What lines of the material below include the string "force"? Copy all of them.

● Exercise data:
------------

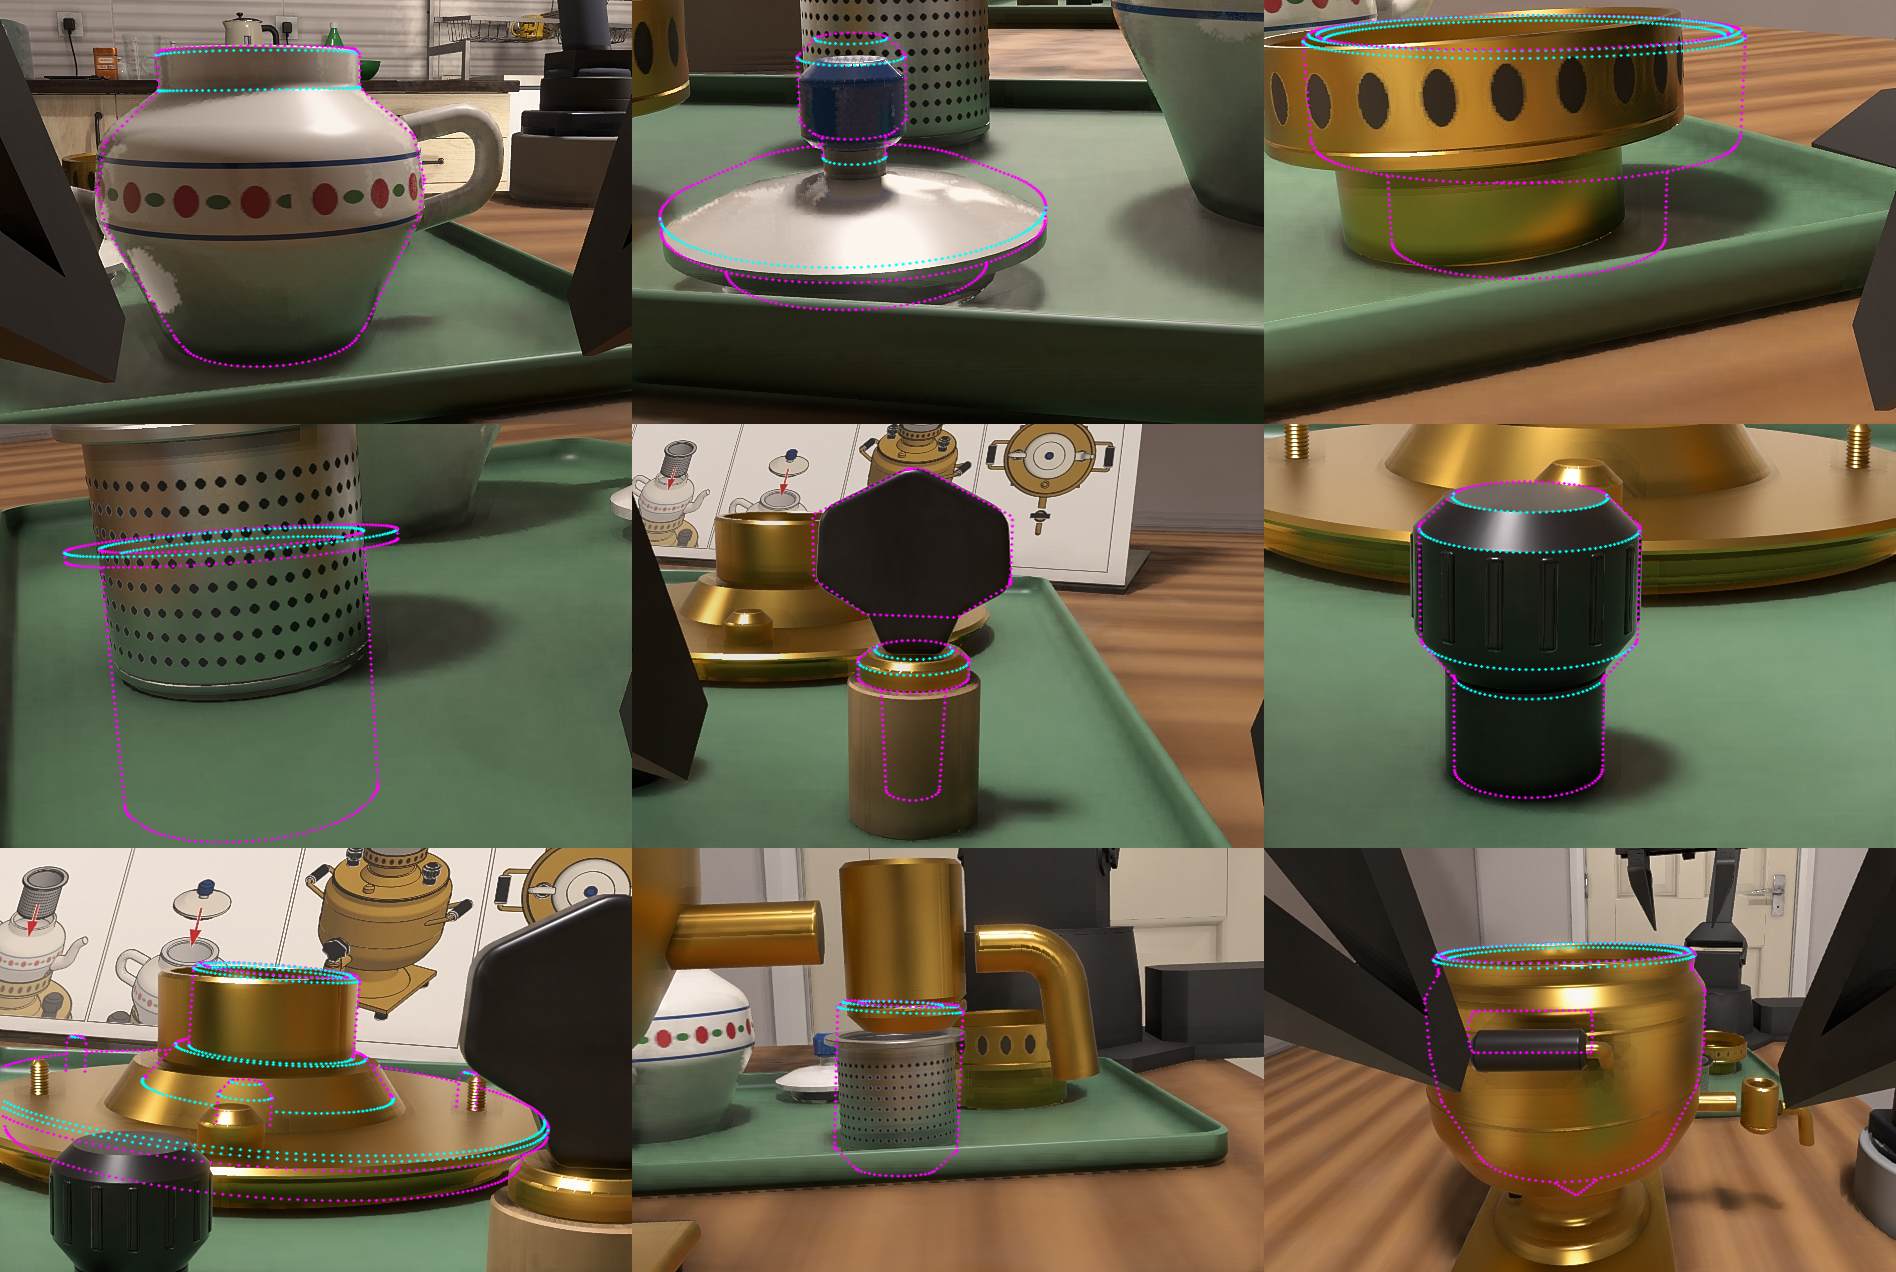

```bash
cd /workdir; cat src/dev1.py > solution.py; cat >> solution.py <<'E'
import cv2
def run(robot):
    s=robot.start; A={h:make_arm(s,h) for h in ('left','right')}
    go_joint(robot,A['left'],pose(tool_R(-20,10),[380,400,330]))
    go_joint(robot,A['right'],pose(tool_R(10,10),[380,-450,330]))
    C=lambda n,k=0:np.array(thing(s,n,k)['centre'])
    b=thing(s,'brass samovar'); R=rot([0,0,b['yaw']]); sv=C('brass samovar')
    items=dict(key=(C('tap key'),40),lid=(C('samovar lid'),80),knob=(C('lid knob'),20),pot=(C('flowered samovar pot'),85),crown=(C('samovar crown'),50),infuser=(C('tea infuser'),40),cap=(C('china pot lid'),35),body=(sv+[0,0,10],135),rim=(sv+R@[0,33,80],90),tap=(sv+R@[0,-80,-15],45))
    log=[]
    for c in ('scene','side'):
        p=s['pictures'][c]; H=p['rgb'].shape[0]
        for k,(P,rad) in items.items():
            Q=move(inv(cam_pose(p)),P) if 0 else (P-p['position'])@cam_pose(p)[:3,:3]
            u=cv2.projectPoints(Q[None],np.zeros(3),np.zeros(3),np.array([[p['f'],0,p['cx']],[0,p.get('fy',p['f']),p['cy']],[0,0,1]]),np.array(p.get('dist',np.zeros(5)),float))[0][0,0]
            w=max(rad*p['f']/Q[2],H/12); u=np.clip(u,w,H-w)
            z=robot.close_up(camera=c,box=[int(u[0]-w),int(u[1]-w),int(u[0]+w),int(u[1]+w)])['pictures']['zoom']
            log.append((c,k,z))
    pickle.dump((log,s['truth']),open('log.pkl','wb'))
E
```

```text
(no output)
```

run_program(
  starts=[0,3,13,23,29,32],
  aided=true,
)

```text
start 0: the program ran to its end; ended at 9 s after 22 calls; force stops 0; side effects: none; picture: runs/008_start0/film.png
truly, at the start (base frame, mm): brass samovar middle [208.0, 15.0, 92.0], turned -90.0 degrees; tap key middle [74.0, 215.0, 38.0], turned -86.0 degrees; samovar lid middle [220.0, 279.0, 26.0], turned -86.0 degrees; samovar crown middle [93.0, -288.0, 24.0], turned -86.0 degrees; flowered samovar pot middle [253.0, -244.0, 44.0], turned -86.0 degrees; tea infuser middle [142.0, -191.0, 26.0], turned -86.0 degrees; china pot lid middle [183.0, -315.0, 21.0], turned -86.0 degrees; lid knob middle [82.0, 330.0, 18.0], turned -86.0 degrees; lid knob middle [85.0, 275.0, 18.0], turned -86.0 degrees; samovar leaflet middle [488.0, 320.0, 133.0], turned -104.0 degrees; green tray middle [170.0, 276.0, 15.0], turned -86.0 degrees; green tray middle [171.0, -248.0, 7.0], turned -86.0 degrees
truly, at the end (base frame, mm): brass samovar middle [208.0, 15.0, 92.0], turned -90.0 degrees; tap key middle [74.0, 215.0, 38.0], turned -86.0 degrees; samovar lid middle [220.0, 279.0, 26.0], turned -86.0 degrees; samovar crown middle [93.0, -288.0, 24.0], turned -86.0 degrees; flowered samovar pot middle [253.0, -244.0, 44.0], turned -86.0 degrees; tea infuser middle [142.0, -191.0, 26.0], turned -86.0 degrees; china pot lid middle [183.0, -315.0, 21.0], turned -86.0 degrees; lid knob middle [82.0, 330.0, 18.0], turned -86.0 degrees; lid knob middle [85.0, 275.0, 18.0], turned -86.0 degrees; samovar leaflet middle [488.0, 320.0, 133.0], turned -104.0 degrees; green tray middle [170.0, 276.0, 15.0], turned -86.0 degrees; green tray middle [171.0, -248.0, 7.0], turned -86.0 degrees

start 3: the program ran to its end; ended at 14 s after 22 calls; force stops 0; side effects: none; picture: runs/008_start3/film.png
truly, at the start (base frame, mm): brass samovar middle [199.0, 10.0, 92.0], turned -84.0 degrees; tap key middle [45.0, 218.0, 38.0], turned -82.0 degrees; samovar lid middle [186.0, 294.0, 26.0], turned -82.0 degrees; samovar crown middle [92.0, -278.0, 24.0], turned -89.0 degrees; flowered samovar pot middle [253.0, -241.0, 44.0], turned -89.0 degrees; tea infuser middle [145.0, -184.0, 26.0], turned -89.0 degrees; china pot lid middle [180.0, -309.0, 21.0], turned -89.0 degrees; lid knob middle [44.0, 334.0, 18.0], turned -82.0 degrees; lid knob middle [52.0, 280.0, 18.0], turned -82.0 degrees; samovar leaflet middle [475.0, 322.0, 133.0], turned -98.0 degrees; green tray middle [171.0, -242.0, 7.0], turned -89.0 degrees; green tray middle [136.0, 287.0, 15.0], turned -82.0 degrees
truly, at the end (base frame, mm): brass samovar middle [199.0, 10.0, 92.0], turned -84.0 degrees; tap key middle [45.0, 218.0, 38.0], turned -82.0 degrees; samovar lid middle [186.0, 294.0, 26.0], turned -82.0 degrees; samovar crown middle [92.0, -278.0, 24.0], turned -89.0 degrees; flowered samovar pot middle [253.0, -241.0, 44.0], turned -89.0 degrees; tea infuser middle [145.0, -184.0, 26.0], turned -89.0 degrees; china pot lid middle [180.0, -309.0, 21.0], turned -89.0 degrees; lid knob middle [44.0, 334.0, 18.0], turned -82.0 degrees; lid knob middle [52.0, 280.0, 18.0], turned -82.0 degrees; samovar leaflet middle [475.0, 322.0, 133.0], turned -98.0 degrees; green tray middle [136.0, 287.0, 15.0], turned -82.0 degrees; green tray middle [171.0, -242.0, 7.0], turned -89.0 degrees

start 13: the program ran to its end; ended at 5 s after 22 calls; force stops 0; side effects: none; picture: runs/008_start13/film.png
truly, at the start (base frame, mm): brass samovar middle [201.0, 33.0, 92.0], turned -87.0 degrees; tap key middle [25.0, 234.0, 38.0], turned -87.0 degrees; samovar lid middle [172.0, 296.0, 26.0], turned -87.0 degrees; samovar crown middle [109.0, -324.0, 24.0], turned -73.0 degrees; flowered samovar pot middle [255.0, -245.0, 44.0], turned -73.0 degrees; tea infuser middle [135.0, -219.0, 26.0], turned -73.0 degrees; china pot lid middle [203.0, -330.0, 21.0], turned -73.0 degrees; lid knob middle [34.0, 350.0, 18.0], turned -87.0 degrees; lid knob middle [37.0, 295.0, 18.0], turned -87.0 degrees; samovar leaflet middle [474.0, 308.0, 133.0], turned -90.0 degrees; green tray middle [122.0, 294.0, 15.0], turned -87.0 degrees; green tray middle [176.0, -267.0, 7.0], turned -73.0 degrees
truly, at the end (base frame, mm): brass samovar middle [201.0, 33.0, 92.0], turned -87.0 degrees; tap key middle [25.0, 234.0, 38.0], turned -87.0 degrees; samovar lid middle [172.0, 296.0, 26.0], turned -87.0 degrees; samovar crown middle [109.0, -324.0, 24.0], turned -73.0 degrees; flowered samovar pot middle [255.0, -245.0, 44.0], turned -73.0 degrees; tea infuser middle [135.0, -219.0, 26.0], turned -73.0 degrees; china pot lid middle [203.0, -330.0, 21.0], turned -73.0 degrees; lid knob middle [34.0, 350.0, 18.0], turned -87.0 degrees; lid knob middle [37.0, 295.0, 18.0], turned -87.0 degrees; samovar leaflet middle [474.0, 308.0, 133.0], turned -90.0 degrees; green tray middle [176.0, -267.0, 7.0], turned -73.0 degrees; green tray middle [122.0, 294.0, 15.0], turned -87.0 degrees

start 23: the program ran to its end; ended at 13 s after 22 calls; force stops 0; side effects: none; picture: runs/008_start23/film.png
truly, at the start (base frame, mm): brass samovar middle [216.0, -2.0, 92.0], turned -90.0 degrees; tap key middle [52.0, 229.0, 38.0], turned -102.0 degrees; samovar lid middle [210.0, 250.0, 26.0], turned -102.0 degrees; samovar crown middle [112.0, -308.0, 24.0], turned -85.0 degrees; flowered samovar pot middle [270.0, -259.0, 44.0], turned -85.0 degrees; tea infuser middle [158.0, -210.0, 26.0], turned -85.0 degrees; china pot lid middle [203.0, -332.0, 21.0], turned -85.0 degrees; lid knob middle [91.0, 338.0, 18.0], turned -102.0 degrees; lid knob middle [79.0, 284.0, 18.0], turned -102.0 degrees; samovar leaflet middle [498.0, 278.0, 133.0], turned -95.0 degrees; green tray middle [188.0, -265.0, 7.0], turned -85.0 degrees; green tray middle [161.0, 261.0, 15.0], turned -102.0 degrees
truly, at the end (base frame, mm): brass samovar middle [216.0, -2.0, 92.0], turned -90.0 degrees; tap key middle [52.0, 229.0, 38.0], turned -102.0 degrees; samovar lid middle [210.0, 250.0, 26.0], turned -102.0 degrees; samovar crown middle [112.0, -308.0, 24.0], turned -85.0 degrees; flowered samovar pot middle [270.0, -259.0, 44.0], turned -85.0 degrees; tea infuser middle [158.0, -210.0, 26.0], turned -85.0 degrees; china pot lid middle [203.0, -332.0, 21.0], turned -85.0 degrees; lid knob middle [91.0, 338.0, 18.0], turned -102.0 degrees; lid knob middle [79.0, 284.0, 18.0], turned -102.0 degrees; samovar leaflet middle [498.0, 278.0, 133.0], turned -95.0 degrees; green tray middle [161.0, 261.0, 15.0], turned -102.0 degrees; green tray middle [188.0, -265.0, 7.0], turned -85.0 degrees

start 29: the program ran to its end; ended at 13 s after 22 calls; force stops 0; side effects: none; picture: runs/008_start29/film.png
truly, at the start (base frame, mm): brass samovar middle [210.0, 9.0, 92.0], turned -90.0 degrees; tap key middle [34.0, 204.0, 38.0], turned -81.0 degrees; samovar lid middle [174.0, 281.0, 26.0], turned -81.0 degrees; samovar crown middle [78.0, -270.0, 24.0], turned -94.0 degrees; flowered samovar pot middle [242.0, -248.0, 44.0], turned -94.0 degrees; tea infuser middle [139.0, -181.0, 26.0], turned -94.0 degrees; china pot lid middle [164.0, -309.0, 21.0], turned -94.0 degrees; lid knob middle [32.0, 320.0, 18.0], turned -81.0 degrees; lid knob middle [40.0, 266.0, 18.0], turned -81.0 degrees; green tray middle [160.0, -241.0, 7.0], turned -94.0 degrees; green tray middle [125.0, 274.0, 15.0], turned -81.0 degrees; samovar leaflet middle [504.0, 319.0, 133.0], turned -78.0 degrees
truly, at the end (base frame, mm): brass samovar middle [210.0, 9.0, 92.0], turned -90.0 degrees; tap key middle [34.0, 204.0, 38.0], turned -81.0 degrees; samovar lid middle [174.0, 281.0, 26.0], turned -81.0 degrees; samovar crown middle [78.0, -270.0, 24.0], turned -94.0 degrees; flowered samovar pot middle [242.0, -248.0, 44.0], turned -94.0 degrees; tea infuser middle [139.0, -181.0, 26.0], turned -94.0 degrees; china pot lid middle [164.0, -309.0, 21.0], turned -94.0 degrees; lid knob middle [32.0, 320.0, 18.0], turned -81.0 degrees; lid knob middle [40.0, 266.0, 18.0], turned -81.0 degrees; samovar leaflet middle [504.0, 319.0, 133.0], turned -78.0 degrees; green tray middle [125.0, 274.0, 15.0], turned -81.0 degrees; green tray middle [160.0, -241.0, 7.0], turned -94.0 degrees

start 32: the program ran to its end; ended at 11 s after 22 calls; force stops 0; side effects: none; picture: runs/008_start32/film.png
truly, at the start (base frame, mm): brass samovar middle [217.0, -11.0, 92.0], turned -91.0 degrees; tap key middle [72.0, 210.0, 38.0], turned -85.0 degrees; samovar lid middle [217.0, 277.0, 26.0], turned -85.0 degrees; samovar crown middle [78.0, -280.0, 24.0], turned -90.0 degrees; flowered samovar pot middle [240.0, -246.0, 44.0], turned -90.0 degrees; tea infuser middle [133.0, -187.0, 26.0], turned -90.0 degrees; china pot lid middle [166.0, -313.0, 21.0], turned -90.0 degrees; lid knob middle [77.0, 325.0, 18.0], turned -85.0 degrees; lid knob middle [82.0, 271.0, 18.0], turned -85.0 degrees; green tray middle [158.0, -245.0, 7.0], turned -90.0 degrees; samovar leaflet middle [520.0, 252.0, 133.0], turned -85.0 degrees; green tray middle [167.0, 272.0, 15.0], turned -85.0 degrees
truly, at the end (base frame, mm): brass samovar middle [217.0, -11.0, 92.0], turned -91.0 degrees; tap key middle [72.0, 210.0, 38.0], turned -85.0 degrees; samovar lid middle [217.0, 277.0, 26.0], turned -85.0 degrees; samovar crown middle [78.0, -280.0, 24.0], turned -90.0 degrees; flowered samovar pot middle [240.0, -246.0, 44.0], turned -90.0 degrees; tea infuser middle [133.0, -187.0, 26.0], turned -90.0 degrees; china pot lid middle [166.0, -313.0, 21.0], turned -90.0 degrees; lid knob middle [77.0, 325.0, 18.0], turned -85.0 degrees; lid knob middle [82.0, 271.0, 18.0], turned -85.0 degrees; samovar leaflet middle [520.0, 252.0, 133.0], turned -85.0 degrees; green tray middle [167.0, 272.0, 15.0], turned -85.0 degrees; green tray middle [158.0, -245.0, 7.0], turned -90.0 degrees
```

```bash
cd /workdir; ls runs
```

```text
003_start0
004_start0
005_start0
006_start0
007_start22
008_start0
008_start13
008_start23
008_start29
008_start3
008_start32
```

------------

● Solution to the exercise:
start 0: the program ran to its end; ended at 9 s after 22 calls; force stops 0; side effects: none; picture: runs/008_start0/film.png
start 3: the program ran to its end; ended at 14 s after 22 calls; force stops 0; side effects: none; picture: runs/008_start3/film.png
start 13: the program ran to its end; ended at 5 s after 22 calls; force stops 0; side effects: none; picture: runs/008_start13/film.png
start 23: the program ran to its end; ended at 13 s after 22 calls; force stops 0; side effects: none; picture: runs/008_start23/film.png
start 29: the program ran to its end; ended at 13 s after 22 calls; force stops 0; side effects: none; picture: runs/008_start29/film.png
start 32: the program ran to its end; ended at 11 s after 22 calls; force stops 0; side effects: none; picture: runs/008_start32/film.png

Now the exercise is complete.